Foto: Alejandro TeránFotografías: Archivo personal / Alejandro Terán / Anthony Aparicio

 

Pensar en todo lo que vivimos en el año 2017 parece tan irreal que se siente como recuerdos lejanos, pero a la vez vivos y nítidos.

El 29 de junio, mis compañeros y yo habíamos planeado ir a la protesta del día 90, así como lo hicimos con las 89 anteriores. El país era una sola ola de protestas contra el régimen desde comienzos de abril. Era la rutina: despertarse, desayunar, arreglarse, verificar que tuvieses todo, despedirse y salir al punto de encuentro.

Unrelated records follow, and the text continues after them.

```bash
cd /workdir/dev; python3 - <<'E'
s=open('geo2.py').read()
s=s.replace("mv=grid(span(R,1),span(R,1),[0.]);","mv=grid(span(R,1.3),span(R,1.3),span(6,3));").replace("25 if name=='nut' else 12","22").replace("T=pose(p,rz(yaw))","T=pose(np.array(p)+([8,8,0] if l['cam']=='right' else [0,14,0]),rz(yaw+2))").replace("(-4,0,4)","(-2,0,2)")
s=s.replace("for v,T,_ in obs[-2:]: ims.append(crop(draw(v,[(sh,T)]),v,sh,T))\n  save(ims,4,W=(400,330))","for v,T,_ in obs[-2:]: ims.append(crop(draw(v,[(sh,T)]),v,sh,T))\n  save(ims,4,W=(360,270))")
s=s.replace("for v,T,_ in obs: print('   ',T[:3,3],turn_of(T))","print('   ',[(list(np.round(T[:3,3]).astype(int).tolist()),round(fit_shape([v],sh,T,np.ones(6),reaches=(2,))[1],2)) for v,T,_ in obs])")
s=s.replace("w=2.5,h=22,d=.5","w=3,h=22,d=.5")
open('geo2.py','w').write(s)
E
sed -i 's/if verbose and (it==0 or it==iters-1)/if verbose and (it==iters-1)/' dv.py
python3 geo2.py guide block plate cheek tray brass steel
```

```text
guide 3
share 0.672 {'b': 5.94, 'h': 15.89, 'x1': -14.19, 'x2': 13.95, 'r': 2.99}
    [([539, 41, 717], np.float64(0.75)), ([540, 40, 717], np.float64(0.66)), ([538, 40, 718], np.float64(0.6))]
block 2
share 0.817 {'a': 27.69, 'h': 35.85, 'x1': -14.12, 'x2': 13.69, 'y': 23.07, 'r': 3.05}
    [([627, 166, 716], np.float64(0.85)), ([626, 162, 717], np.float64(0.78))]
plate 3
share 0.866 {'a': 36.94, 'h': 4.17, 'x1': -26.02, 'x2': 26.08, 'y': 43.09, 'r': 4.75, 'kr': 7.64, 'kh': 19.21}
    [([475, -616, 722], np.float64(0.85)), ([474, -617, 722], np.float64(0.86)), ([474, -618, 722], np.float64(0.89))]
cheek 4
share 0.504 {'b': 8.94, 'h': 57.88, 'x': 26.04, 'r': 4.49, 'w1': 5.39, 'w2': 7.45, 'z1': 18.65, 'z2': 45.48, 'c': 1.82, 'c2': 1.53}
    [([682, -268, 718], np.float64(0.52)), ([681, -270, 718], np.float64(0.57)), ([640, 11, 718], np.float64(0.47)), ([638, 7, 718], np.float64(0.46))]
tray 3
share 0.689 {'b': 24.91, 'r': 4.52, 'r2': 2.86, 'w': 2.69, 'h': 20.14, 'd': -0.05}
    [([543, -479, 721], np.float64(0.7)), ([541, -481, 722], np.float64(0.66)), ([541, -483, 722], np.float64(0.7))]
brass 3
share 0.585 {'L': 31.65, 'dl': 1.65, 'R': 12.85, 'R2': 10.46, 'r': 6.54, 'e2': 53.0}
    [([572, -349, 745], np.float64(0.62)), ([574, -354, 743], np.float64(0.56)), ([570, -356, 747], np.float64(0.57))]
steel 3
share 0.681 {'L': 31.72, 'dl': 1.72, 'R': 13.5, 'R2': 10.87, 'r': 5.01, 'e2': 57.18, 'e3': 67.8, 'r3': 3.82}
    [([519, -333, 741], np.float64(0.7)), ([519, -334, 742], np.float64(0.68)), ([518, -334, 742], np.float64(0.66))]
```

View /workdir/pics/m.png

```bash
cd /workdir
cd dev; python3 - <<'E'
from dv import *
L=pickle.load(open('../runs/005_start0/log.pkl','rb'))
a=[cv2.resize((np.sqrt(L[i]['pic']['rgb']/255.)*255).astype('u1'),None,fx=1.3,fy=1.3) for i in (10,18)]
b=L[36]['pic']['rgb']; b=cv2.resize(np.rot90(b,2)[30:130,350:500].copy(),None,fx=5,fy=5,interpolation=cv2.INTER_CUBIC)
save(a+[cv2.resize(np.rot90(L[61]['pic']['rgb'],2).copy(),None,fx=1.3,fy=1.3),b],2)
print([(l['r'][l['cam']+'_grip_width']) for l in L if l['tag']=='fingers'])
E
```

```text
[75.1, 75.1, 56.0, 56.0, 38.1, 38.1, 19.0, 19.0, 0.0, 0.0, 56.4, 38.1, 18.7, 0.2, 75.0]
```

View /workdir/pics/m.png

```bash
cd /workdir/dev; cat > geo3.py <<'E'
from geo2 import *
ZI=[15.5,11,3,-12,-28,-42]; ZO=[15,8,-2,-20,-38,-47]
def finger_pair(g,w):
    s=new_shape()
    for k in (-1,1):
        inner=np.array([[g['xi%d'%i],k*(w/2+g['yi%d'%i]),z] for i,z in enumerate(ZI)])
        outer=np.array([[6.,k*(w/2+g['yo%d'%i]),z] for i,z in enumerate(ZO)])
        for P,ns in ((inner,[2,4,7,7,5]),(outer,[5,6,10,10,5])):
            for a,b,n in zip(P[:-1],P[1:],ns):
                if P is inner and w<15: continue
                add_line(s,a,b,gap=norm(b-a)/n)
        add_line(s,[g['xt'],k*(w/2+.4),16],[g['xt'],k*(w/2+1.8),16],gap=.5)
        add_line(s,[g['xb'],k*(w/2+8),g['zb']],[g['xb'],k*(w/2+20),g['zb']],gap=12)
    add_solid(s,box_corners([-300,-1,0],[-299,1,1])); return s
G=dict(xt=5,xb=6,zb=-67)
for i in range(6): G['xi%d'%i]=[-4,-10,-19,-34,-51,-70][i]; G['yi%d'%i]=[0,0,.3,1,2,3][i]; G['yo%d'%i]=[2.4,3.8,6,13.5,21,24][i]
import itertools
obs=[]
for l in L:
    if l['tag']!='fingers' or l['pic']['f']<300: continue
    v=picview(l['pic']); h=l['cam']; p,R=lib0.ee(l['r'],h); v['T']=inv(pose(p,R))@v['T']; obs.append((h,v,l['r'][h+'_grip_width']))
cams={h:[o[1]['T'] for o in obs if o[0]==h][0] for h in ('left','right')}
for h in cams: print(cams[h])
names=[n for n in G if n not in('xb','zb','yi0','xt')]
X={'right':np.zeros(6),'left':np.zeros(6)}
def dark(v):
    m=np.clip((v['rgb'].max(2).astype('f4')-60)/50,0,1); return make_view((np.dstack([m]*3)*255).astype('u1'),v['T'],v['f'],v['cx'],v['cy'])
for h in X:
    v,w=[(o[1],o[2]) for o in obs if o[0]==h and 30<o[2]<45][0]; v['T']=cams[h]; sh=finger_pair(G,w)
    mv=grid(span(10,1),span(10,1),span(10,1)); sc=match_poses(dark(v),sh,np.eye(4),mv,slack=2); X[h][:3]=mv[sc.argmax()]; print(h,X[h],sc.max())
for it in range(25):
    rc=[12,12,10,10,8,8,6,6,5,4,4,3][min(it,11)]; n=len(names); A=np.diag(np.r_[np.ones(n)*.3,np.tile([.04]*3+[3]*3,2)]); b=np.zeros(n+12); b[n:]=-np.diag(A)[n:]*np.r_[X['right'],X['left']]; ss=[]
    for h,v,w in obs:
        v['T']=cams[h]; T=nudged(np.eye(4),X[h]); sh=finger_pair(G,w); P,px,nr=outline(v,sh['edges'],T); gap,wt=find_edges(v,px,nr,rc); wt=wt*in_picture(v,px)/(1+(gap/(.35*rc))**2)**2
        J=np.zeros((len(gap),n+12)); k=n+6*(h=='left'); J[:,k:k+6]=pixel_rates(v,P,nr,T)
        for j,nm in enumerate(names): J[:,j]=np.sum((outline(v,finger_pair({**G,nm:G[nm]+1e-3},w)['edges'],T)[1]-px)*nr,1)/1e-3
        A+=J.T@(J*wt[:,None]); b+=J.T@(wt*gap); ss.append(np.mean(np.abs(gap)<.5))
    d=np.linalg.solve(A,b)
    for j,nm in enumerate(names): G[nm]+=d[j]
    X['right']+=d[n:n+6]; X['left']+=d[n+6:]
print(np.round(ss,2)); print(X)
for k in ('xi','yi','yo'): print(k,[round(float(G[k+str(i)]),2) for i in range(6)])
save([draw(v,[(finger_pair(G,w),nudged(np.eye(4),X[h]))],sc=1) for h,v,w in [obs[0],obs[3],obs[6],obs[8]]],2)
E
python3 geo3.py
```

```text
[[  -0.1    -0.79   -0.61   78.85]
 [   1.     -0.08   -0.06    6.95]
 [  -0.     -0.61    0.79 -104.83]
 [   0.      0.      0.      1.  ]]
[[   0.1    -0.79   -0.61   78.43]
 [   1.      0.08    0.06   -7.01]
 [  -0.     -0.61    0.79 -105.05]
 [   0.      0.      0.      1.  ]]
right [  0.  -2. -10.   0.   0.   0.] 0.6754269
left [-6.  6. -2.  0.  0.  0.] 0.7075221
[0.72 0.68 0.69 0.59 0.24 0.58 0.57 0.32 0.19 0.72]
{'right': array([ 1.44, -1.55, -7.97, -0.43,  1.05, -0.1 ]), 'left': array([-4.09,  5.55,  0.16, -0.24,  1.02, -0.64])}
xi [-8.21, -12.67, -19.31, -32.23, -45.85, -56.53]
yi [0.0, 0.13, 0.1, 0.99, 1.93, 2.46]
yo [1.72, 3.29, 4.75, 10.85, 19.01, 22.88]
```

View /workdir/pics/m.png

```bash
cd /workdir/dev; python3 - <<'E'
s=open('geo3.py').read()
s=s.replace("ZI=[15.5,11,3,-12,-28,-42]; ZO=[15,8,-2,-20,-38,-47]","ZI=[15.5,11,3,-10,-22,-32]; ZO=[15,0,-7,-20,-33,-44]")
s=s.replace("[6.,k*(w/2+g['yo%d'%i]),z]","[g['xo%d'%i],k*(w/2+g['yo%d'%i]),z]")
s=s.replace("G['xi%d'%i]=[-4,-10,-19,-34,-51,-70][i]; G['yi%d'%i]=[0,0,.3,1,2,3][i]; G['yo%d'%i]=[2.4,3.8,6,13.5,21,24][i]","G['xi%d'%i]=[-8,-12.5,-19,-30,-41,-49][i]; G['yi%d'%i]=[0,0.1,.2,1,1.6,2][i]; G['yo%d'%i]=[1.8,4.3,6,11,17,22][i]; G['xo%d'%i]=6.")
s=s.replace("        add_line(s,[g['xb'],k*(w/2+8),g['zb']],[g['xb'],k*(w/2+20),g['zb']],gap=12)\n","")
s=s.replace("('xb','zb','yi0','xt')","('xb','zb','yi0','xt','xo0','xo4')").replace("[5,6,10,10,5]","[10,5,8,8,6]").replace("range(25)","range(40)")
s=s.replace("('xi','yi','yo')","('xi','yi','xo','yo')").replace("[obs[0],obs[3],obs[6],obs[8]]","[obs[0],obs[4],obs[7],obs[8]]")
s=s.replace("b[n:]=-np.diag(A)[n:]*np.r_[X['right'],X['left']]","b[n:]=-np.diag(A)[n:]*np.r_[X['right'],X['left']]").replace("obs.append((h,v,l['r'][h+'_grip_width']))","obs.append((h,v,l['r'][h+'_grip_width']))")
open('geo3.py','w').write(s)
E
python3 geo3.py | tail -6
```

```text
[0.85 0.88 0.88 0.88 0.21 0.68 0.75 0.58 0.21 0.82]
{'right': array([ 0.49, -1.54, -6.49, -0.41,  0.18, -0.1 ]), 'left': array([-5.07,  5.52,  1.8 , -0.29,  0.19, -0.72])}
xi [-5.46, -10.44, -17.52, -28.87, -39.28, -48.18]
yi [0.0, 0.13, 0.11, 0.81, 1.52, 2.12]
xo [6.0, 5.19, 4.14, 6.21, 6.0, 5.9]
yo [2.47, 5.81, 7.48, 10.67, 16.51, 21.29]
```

Pero, ese día, la rutina se alteró.

Varios tuvimos que ir antes a una reunión en la Universidad Simón Bolívar, y después nos encontraríamos en la Plaza Francia con los demás. En la universidad algunos compañeros nos decían que no fuésemos a la marcha, que llegaríamos tarde, pero ya habíamos acordado con los otros. Teníamos o, mejor dicho, queríamos ir.

En el camino leímos la noticia en Twitter: la Policía Nacional Bolivariana había hecho una redada en la plaza. Enseguida sentí un vacío en el estómago. Llamamos a nuestros amigos. Se habían escondido en el Centro Plaza. Alguien preguntó si no era mejor avisar para que se retiraran, pero todos coincidimos en ir a su encuentro.

La cantidad de asistentes a las marchas había disminuido considerablemente y, en un día de lluvia como aquel, mucho más. Aun así, comenzó. Y ahí estábamos: un grupo de estudiantes de la Universidad Simón Bolívar con los zapatos encharcados y la ropa goteando, pero con mucha energía y listos para una nueva jornada.

—Hoy me traje la bandera de Venezuela que era de mi abuelo —dije mientras la sacaba para protegerme de la lluvia con ella.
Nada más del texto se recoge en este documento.